A directive is a single-line comment at the top of a Luau script that pre-fills the rodeo run flags. It lets a script declare its own runtime configuration (target, place, save behavior, fflags, and so on) so the caller doesn’t have to remember the right rodeo run invocation, and so you don’t have to orchestrate the script manually from a separate runtime via the rodeo client.

Directives have full parity with the rodeo run subcommand. Any flag you can pass to rodeo run on the CLI can go inside a directive.

-- @rodeo run --place 12345 --target edit:elevated --save
local workspace = game:GetService("Workspace")
print("running in", workspace.Name)

Then:

Terminal window
rodeo run my-script.luau

That’s it.
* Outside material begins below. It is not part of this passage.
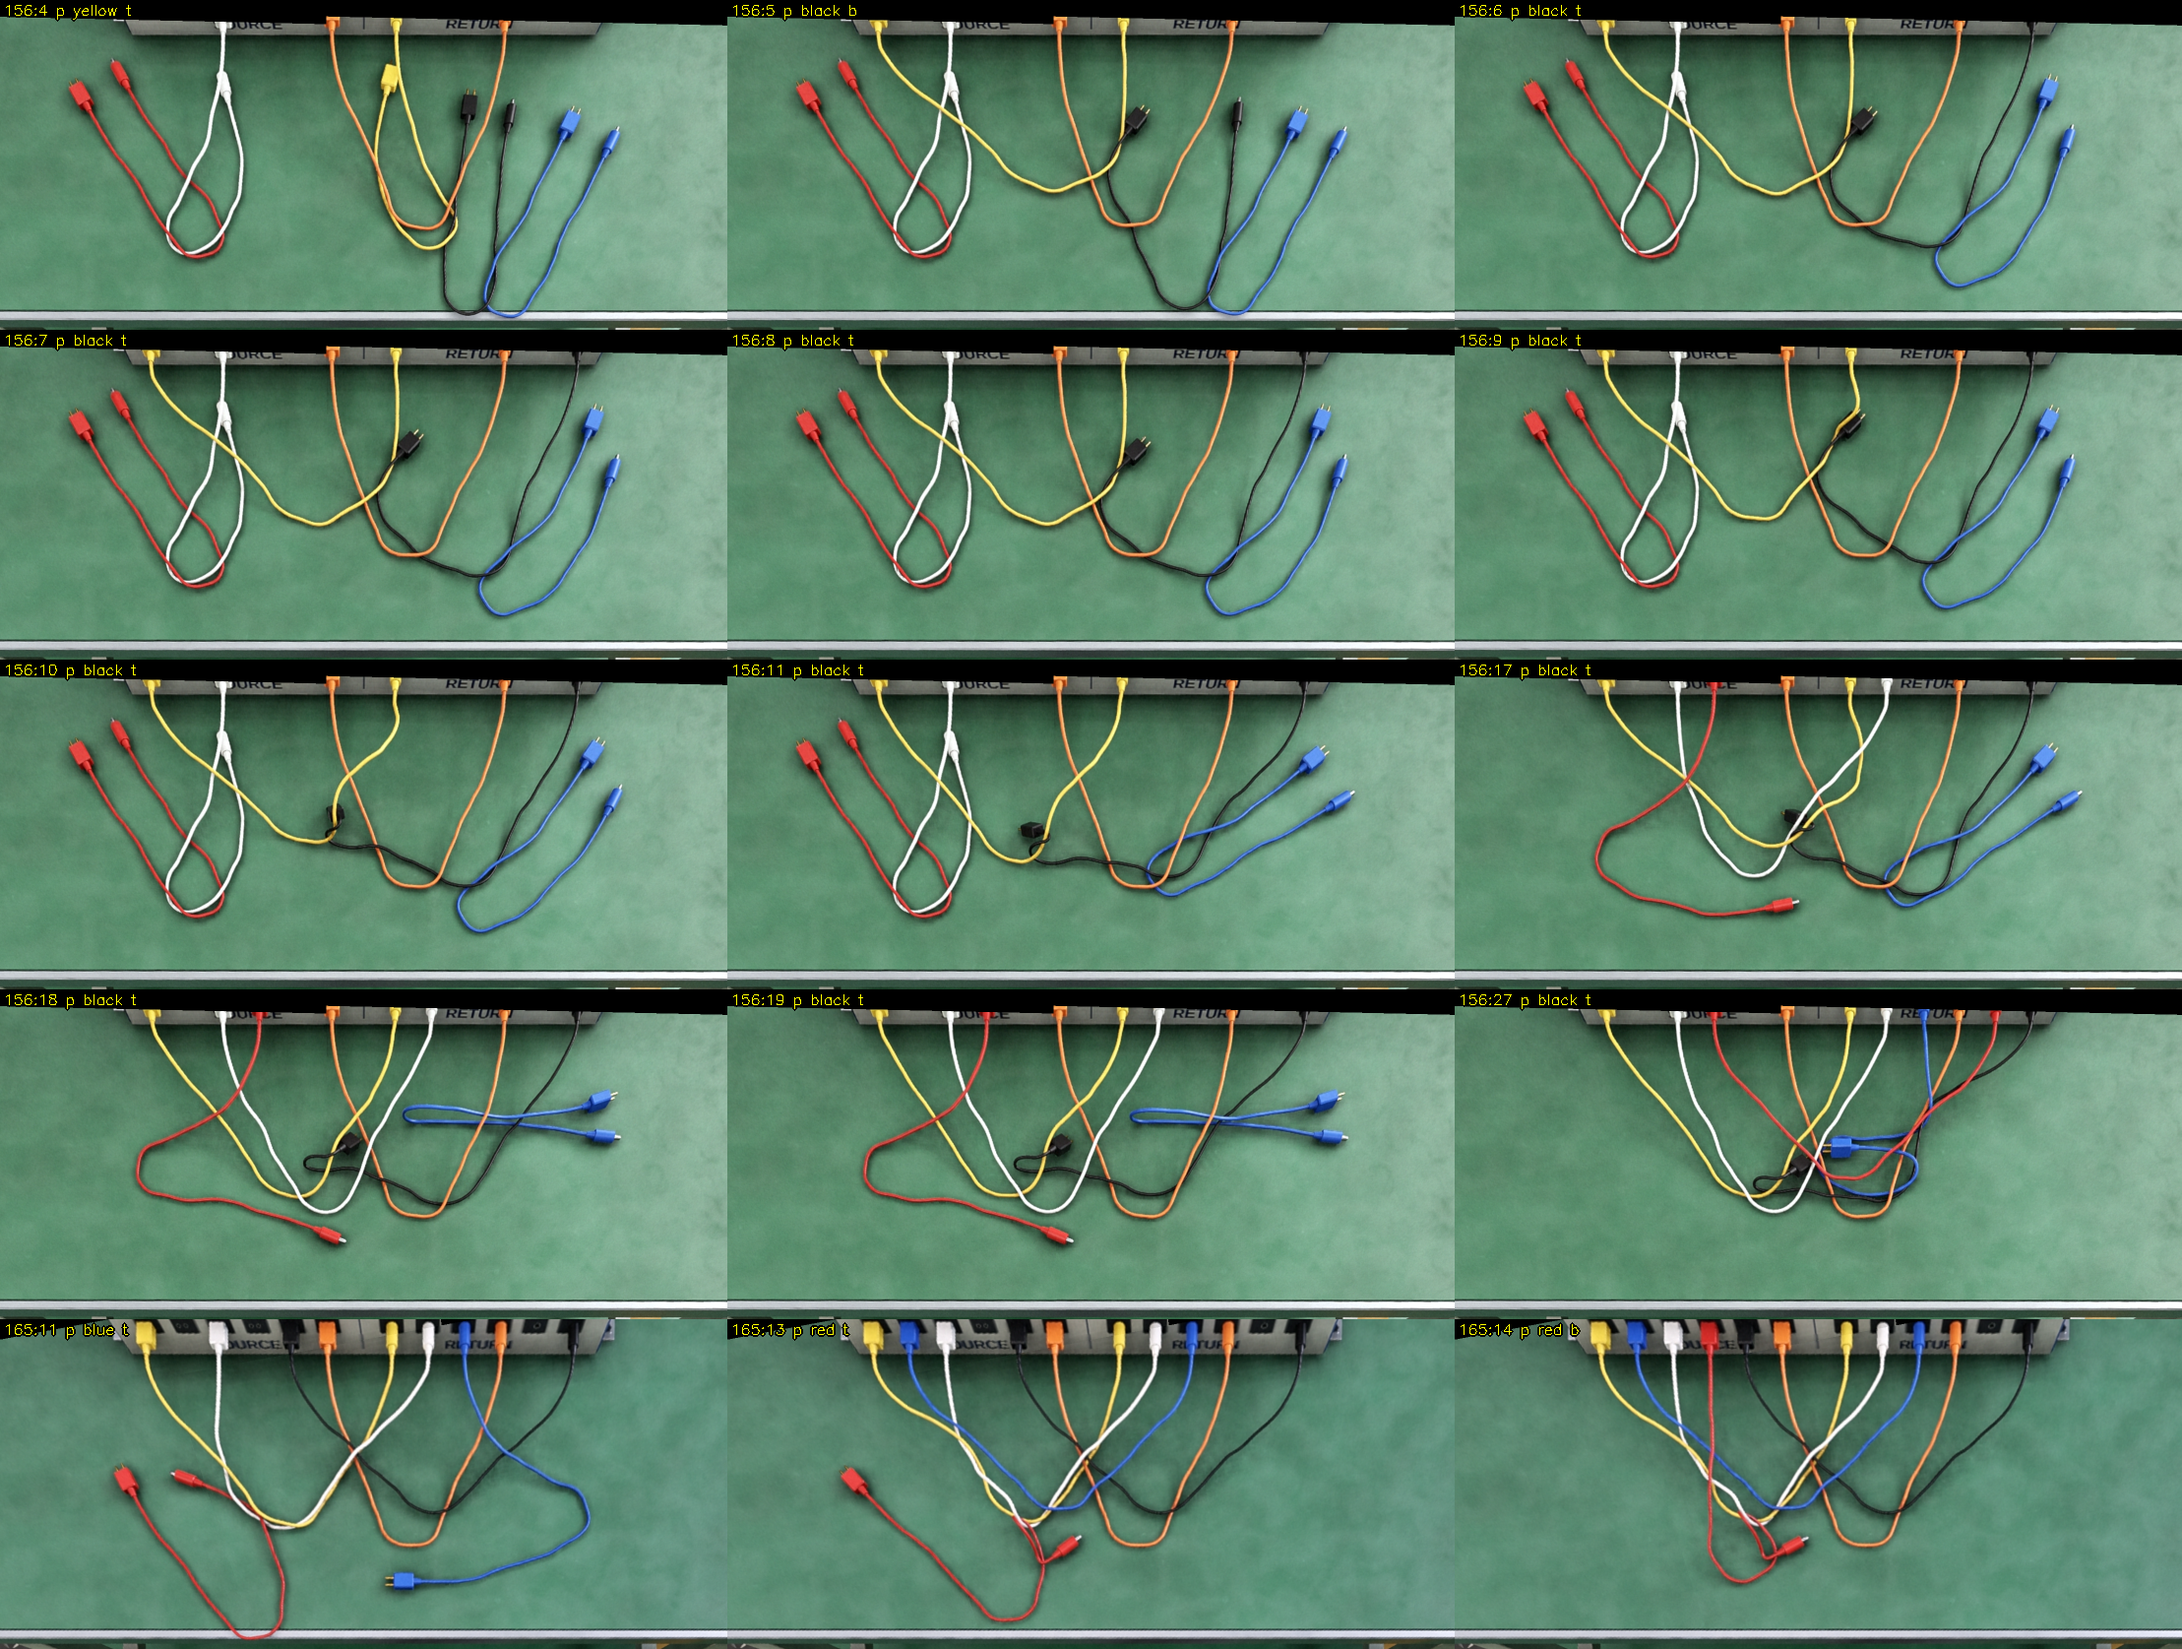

No flags needed at the call site; the script’s directive runs it under --place 12345 --target edit:elevated --save.

-- @rodeo run [flags] [-- script-args]
  • Everything before -- is parsed as flags for rodeo run (same flags as rodeo run --help).
  • Everything after -- becomes process.args inside the script.
  • The directive must be on a single line; it can sit anywhere in the file but is conventionally the first line.
-- @rodeo run --place ./game.rbxl --target test:client -- --user frank --rooms 4
local process = require("@rodeo/process")
print(process.args) --> { "--user", "frank", "--rooms", "4" }

User-supplied flags at the CLI call site override directive flags:

Terminal window
rodeo run my-script.luau --target run:server
# script ran with --target run:server, NOT the edit:elevated from its directive.

This lets the directive set sensible defaults while leaving room for one-off overrides.

Scripts in .rodeo/ can be invoked by bare name:

Terminal window
rodeo run demo
# resolves to .rodeo/demo.luau

Combined with directives, this turns .rodeo/ into a project-local command palette: each script is a self-contained command with its own runtime config.